A group of nuns are painting their convent on a hot summer day. Mother Superior tells them to hurry up and finish because the blind man is coming. The nuns get so hot from working in the heat that one suggests they take their tops off to cool down assuming it will be Ok around the blind man. The blind man arrives and says "Nice breasts. Where do you want the blinds?"
"My three favorite things are eating my family and not using commas"
"When all is said and done, more will be said than done."
-- Pseudo Voltaire, commenter at washingtonpost.com
What's the difference between an Asian and an African elephant? One's an elephant.
Hi sorry nothing to do with the joke. but does anyone have an email address for unitel office in sal. many thanks
11/17/23 Hi sorry nothing to do with the joke. but does anyone have an email address for unitel office in sal. many thanks
-@dbrethers
Their site lists phone numbers for the three offices on Sal, but not the emails.
You should try sending an email here with your questions about service on Sal:
https://www.uniteltmais.cv/index.php/so … t/contacto
Or try posting in the Cape Verde Forum:
headline;
RECENT VIETNAM IMMIGRANT
BEATEN BY POLICE AFTER
TWICE ASKING HIS NAME
"I have lost all confidence in our police", exclaimed Phuc Yeu.

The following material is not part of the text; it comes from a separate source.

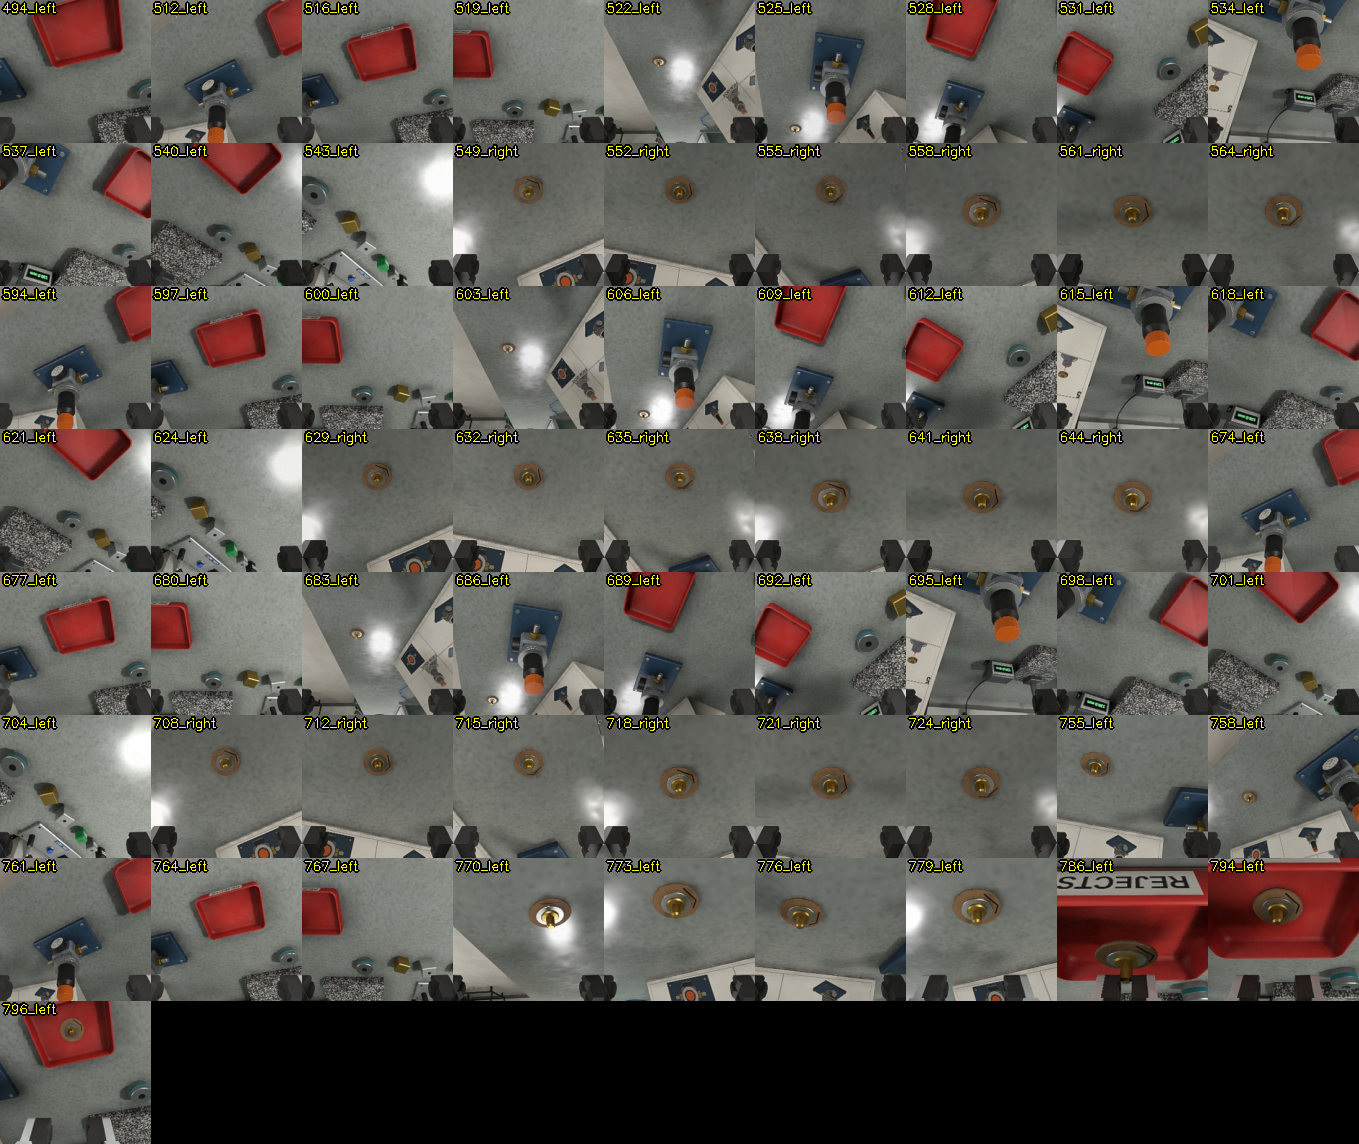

What Asian stereo type do you hear the most?
I’m using a Yamaha surround sound system.
A woman in the delivery room started yelling "Shouldn't", "Wouldn't", "Don't", "We've"!! The doctor soothingly told her husband, "Don't worry those are just contractions"
The baby started to poop soon after he had eaten and then stopped suddenly. The father told his wife that he only had pooped 67% so far. Mom asked the father how he could know that. The father said "Look, only two turds"

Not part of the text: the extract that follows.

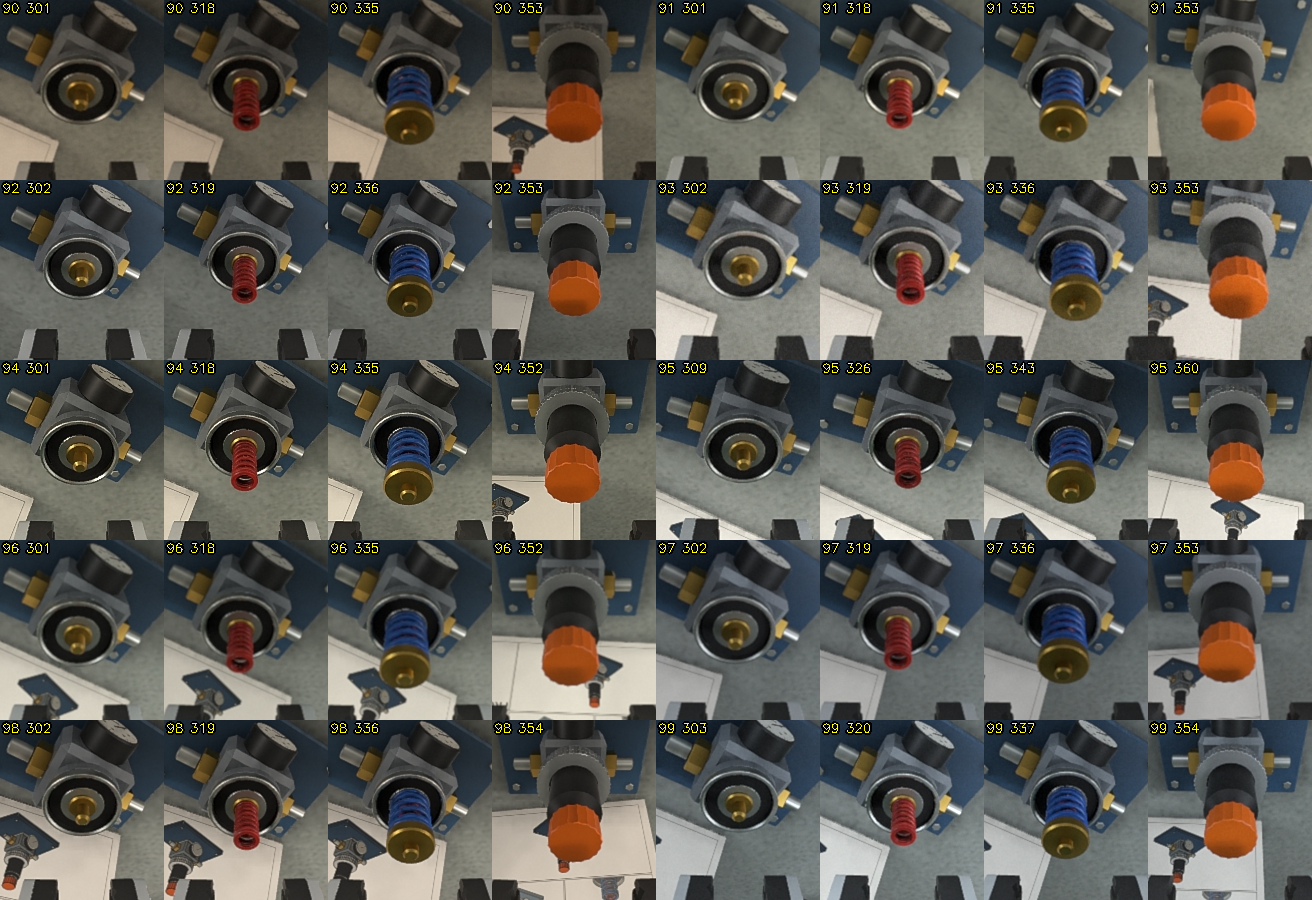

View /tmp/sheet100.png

A friend decided to have his wedding in France. During the reception, the best man got up in front of everyone, raised his champagne glass and shouted "Bread, Eggs, Maple Syrup & Cinnamon". It was a French Toast.
A buddy of mine in Saigon asked me if I could get him a little bag of coke.
"No problem", I said. "I'll be right back"
@Aidan in HCMC you just made it so literal... this is so funny!!
Rene Descartes walked into a bar and ordered a martini. "Would you like an olive with that", asked the bartender. "I think not", replied Rene and POOF!, he disappeared.
A Roman centurion walks into a bar, holds up 2 fingers and says,
"Five beer, please"
Another Roman centurion walks into a bar and orders a martinus.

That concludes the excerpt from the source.